Published Dec 27, 2019
Create an Angular Mobile App using NgRx

In this blog, we are going to learn how to create Angular app with the help of NGRX entity. Also we are going to learn how NgRx Entity build a basic CRUD (select, create, update and delete) to build Angular mobile app. [Click to Tweet]

NgRx Entity manages collections of entities. It provides APIs to manipulate and query entity collections. NgRx Entity helps to reduce the boilerplate coding of reducers that manage collections of entities. NgRx Entity provides performant CRUD operations for managing entity collections.

Here in this blog, you will get the complete information with an example to add, update, remove and select the entities from the collections to build the Angular ToDo app using the NgRx entity.

Step 1. Set up the Development Environment.

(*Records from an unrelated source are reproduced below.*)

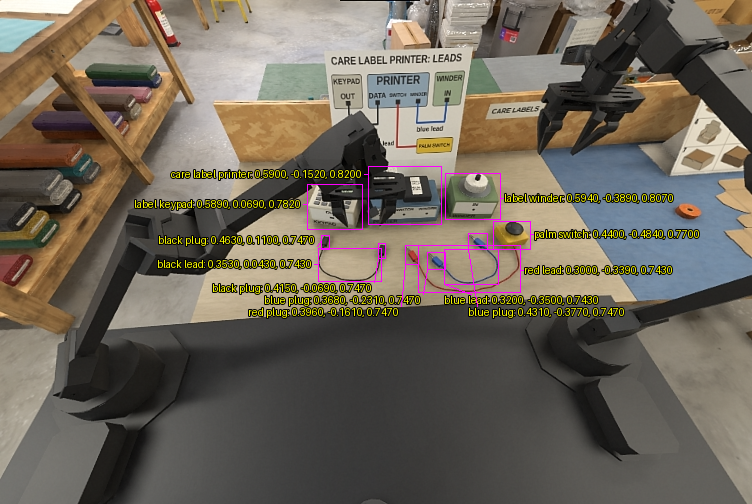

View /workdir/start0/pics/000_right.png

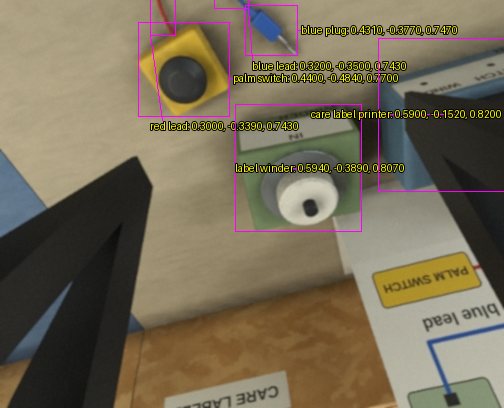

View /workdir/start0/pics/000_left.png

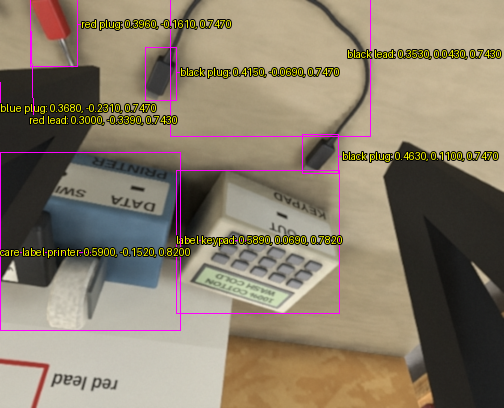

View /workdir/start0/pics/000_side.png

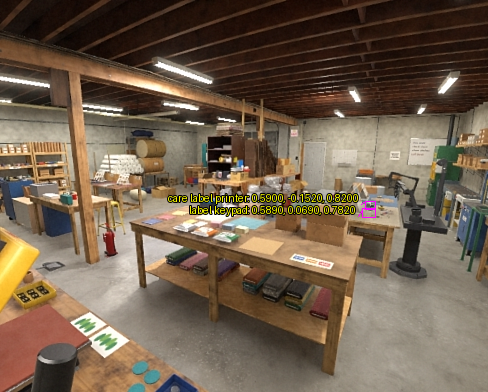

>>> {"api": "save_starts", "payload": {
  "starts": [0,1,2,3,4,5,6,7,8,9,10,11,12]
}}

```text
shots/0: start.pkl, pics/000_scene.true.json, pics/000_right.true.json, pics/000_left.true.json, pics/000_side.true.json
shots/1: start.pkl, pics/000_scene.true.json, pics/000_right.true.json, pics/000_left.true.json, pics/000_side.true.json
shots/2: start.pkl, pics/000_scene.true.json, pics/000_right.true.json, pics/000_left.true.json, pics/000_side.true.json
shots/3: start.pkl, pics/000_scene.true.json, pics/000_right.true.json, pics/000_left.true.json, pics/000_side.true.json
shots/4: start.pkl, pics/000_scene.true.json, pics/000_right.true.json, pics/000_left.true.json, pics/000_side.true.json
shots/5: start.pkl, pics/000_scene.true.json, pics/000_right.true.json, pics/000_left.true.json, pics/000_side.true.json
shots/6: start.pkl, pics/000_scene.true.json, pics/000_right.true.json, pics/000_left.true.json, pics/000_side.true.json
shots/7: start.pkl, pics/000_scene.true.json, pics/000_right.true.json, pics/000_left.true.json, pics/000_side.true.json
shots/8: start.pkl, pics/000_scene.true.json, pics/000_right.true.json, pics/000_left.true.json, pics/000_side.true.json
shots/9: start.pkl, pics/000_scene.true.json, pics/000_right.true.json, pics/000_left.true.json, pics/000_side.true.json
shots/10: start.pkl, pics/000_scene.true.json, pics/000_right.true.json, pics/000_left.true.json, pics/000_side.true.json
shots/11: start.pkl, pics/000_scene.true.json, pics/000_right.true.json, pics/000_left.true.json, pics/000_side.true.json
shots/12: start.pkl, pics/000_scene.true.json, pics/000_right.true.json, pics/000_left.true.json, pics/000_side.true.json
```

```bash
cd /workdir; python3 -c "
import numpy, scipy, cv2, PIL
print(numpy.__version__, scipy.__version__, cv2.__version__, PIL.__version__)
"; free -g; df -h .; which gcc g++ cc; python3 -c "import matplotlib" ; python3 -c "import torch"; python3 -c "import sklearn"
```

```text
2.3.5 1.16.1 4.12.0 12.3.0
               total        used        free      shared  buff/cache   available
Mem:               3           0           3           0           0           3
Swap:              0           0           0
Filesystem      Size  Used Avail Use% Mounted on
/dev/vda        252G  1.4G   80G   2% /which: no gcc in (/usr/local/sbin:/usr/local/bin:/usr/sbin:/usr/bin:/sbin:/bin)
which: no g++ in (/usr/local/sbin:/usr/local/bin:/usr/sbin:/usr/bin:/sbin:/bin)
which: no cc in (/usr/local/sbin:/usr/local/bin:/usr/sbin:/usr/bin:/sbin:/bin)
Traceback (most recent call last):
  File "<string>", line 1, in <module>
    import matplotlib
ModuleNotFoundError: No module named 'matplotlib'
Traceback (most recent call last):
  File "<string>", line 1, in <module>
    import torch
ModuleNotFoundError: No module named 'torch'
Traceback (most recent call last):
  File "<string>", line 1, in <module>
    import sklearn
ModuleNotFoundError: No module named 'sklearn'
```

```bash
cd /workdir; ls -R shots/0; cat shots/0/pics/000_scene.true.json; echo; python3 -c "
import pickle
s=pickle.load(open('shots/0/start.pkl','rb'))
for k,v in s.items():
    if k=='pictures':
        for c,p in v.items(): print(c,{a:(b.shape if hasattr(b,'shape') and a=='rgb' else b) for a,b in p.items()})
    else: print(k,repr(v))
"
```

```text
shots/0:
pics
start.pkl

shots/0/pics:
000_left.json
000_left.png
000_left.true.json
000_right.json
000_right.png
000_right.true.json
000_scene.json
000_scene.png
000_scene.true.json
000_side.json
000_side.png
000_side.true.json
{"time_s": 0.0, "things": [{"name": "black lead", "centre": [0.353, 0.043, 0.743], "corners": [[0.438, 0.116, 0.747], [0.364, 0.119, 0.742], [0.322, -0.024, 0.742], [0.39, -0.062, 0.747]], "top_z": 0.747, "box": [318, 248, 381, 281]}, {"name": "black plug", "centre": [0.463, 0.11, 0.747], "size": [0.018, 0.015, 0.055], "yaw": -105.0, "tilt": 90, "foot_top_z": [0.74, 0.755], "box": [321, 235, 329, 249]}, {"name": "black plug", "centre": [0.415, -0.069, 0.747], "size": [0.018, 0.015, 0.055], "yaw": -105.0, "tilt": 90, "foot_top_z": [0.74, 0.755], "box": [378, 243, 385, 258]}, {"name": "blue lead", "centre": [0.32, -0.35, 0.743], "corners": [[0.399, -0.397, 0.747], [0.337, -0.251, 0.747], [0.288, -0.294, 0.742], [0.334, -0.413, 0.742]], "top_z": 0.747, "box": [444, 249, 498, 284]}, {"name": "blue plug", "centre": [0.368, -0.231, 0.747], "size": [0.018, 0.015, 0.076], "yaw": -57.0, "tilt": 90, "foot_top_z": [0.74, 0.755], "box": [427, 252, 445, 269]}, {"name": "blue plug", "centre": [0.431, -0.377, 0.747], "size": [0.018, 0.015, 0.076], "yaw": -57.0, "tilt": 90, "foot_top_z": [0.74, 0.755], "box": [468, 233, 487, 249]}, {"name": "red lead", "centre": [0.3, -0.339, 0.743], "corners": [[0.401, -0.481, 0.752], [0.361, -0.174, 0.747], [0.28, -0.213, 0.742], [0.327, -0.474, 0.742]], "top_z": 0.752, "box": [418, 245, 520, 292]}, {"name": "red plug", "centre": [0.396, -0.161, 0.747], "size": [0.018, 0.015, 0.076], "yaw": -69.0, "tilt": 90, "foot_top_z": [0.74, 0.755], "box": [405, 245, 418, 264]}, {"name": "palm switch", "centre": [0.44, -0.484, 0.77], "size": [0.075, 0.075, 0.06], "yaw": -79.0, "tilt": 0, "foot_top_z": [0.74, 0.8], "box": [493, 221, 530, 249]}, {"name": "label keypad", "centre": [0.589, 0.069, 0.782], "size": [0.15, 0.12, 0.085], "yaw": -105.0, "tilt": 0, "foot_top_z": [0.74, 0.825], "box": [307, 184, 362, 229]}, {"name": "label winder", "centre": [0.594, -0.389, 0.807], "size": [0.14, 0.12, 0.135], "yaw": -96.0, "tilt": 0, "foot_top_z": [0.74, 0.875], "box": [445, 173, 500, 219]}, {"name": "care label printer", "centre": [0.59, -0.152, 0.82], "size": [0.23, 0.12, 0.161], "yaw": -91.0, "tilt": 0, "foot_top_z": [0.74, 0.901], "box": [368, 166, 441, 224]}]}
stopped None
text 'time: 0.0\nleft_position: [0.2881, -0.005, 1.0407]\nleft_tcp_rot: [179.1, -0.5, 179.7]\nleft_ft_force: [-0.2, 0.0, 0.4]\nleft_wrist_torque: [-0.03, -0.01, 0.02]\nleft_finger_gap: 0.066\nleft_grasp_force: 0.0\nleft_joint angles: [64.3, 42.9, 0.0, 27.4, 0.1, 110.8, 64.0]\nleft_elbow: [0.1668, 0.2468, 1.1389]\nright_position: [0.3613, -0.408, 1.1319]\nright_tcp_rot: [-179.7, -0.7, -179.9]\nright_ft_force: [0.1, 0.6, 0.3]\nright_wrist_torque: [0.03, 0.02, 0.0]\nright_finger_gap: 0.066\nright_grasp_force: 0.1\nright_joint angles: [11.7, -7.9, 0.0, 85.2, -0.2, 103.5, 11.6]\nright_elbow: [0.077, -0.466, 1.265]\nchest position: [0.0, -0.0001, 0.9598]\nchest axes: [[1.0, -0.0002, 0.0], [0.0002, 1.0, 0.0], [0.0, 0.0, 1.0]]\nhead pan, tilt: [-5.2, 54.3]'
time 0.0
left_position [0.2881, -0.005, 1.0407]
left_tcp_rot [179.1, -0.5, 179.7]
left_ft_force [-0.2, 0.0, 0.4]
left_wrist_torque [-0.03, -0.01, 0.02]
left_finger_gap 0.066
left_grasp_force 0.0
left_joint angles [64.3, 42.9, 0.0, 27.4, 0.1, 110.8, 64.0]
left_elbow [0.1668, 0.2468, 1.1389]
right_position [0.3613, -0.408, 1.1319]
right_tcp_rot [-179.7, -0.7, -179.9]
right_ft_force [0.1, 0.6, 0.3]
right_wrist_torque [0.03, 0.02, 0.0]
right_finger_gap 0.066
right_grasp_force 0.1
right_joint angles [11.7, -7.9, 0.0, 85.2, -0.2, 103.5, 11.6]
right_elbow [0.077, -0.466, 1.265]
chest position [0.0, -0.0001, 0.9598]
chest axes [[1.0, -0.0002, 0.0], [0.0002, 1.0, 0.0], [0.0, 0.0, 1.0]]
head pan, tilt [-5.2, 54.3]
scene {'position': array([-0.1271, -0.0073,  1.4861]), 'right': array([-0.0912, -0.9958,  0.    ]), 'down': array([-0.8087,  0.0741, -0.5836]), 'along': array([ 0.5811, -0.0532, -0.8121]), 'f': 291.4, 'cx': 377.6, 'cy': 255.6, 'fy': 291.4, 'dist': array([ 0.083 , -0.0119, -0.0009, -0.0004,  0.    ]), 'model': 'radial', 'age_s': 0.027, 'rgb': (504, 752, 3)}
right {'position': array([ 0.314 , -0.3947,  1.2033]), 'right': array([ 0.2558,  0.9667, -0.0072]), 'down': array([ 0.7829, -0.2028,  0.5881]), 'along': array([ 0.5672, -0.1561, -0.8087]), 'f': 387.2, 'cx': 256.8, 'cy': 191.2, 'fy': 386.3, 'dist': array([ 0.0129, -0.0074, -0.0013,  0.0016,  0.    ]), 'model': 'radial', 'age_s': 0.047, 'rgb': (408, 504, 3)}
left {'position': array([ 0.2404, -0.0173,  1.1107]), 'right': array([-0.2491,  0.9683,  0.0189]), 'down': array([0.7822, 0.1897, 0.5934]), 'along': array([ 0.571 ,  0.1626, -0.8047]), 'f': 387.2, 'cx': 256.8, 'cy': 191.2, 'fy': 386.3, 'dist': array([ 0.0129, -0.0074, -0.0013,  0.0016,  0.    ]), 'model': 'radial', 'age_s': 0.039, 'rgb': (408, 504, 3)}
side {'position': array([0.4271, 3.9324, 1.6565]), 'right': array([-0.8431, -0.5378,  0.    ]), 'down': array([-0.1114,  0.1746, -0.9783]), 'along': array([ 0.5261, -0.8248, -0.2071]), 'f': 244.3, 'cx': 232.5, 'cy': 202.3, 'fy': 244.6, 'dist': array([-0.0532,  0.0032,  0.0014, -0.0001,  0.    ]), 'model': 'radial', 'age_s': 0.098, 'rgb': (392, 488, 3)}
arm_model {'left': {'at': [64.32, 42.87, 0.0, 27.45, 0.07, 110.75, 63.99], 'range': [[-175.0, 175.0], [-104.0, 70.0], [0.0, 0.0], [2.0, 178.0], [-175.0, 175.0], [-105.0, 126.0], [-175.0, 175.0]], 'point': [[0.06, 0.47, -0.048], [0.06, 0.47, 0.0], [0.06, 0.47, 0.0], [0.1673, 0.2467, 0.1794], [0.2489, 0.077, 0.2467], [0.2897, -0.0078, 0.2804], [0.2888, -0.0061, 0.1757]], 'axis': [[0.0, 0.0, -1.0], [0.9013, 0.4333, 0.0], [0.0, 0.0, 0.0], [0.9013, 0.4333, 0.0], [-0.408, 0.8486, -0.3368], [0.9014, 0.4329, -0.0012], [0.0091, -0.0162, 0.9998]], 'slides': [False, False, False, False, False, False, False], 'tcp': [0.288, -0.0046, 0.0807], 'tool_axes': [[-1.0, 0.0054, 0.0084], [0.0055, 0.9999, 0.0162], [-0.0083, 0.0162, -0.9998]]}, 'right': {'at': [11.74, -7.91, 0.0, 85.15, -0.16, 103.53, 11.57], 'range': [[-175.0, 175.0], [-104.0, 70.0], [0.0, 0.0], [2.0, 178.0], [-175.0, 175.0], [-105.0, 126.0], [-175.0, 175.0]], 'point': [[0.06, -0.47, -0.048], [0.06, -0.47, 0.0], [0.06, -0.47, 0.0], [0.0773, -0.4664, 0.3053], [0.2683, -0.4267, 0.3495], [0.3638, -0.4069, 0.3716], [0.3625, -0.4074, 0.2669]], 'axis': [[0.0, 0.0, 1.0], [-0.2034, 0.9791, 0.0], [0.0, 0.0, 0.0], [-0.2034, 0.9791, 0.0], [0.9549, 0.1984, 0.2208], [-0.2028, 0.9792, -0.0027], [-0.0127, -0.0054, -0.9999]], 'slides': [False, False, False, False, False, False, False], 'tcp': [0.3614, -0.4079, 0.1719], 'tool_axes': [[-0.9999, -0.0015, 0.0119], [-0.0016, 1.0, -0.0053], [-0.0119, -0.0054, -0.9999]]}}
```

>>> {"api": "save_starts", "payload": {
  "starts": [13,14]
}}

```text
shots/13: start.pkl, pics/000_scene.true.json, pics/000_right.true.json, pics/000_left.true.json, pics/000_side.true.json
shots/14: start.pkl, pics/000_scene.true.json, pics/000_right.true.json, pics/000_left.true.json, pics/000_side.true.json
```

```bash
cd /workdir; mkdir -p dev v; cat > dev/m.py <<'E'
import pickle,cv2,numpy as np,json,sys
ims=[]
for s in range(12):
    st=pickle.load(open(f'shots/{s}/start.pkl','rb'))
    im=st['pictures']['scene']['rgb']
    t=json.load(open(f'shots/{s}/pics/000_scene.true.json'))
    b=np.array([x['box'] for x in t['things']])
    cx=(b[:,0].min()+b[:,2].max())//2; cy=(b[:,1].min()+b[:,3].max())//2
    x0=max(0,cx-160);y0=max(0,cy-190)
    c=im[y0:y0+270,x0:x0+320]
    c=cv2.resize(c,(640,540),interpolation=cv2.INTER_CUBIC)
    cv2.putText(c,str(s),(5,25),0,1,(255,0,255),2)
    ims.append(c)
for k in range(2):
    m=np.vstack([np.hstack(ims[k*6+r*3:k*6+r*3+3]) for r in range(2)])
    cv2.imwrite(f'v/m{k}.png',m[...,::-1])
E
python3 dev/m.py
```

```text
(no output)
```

You need to set up your development environment before you can do anything.

Install Node.js® and npm if they are not already on your machine.

Verify that you are running at least node 9.11.x and npm 6.x.x by running node -v and npm -v in a terminal/console window.

To install Angular CLI, run:

$ npm install -g angular-cli

This will install the ng command globally on your system.

To verify whether your installation completed successfully, you can run:

$ ng version

Step 2. Create a new App with Routing.

Now that you have Angular CLI installed, you can use it to generate your Todo application:

$ ng new todo-ngrx-entity --routing

This creates an app called todo-app and the –routing flag generates a file called app-routing.module.ts, which is one of the files you need for setting up lazy loading for your feature module.

Step 3. Install NgRx.

We will install the Entity, Store, and Effects using NPM as following:

$ npm install @ngrx/entity --save
$ npm install @ngrx/store --save
$ npm install @ngrx/effects --save

Step 4. Serve the application.

You can now navigate to the new directory:

$ cd todo-ngrx-entity

Then start the Angular CLI development server:

$ ng serve

This will start a local development server that you can navigate to in your browser at http://localhost:4200/

Step 5. Create a feature module with routing.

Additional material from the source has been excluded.